Political Science and Criminal Justice

Faculty Research, Sabbaticals, and Accomplishments


Political Science FacultyPolitical science faculty accomplished a lot in the spring 2014 semester: Professor Ryan Patten won the Myles Tracy Outstanding Student Organization Advisor Award. Professor Michael Coyle received the University’s Professional Achievement Honors.

This past spring, Professor Matthew Thomas was on sabbatical leave, which allowed him the opportunity to engage in several research projects. The first project involved the expansion of a study on the effects of criminal justice realignment in California. As a member of the Consortium for Public Safety Research (CPSR) along with his colleagues Professor Sally Anderson, Professor Jon Caudill, and Professor Ryan Patten, Professor Thomas has been studying the impact of realignment on the Butte County Sheriff’s Office. During his sabbatical, he conducted the preliminary research on realignment’s impact on the Butte County Probation Department by embedding with two units (the Post-Release Community Supervision Unit and the Butte County Intensive Unit) to better understand their work. As with his work with the Sheriff’s Office, this groundwork set the stage for the CPSR to place research interns (both undergraduate and graduate students) in probation units, allowing them to collect data for this project. This project is particularly exciting because it is real-time research that provides feedback to local organizations, and it heavily involves students in the research process. In addition to the work at probation, Professor Thomas also continued to work on a book about the reconstruction of New Orleans after Hurricane Katrina. That work is almost completed and will be submitted to a publisher soon. Finally, Professor Thomas worked on several journal articles, including an article about research done by him and his colleagues at the Sheriff’s Office.

Professor Michael Coyle spent much of his yearlong sabbatical in Europe working on his next book Seeing Crime, which is an exploration of arguments toward penal abolition. While in Europe, he spent a month traveling, speaking, and strategizing with Norwegian colleagues on the praxis of penal abolition. He published two new papers: “Expanding Deviance Toward Difference: A Linguistic Approach,” a theoretical argument for replacing the distinction “deviance” with “difference” and “How Prisons Become Dystopias of Color and Poverty: Prison Abolition Lessons From the War on Drugs.” Michael also rested, renewed, and prepared his new ethics course for the criminal justice major.

Political Statements is the official newsletter of the Department of Political Science and Criminal Justice at California State University, Chico.

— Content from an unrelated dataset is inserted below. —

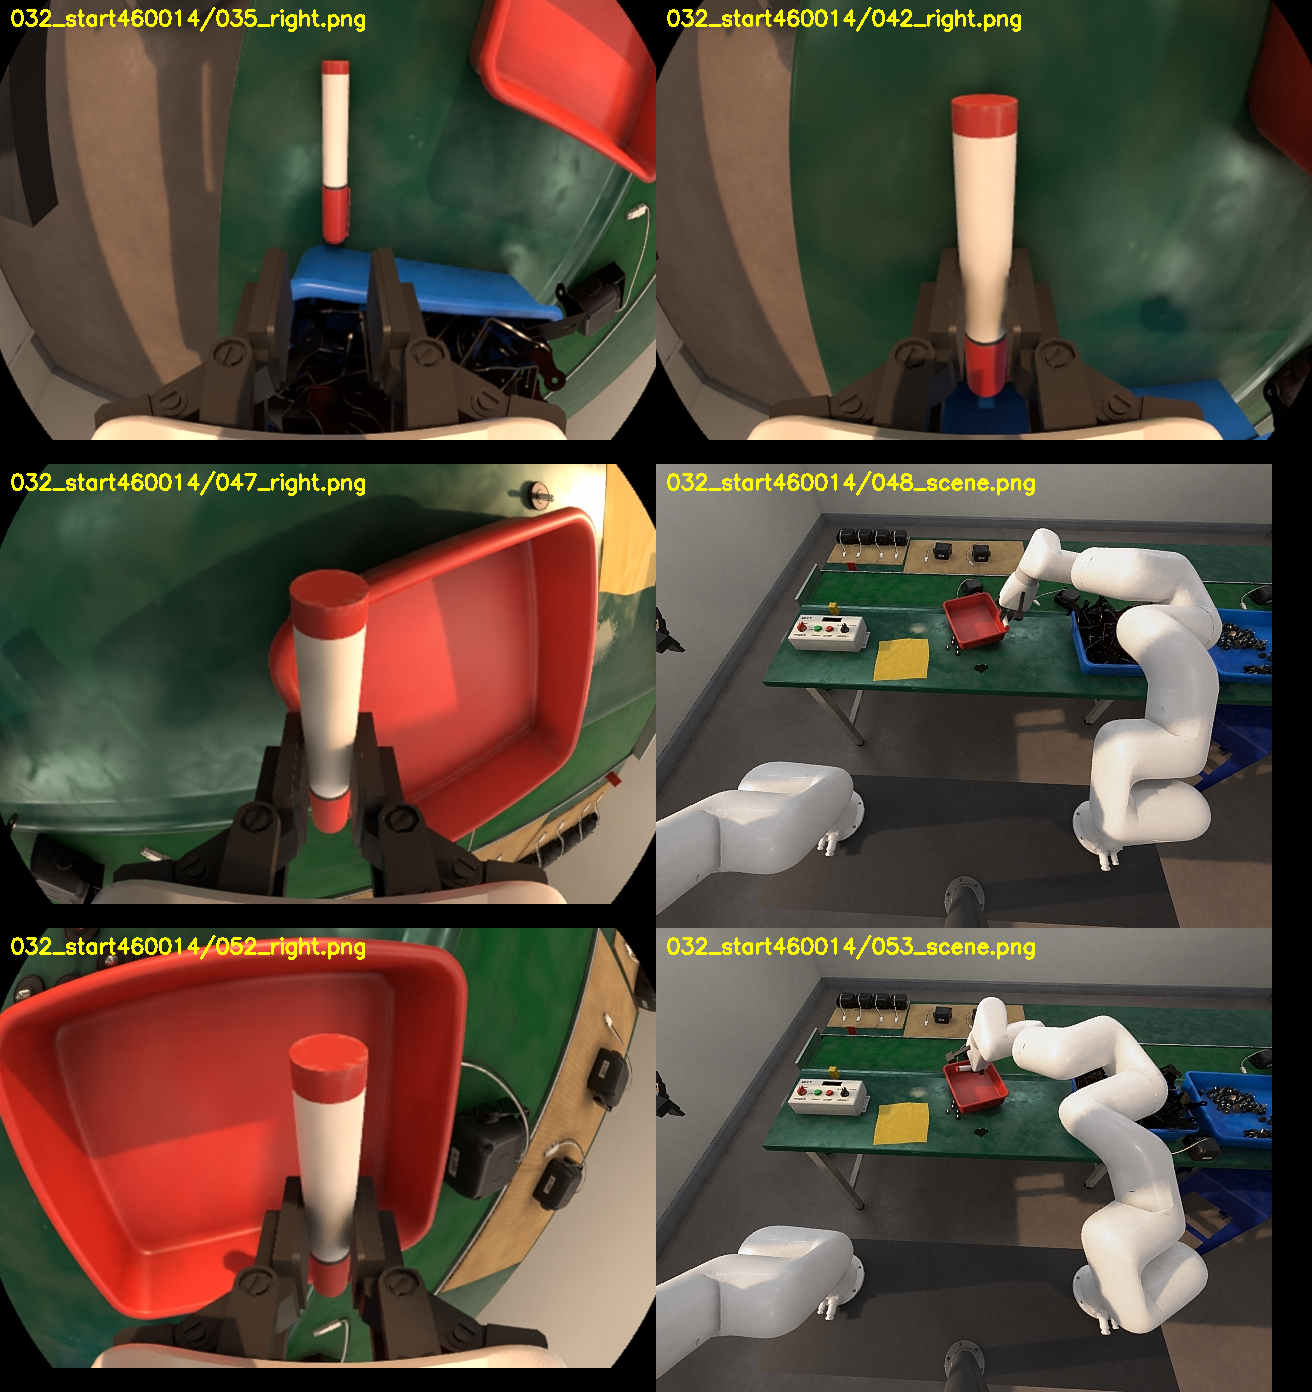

With over 1,000 total majors, the Department of Political Science and Criminal Justice is one of the largest departments at Chico State. Students choose courses from a rich curriculum, providing close student-faculty contact in each of the following majors of study: U.S. politics, legal studies, criminal justice, international relations, and public administration. The department also offers a Master of Public Administration and a Master of Arts in Political Science.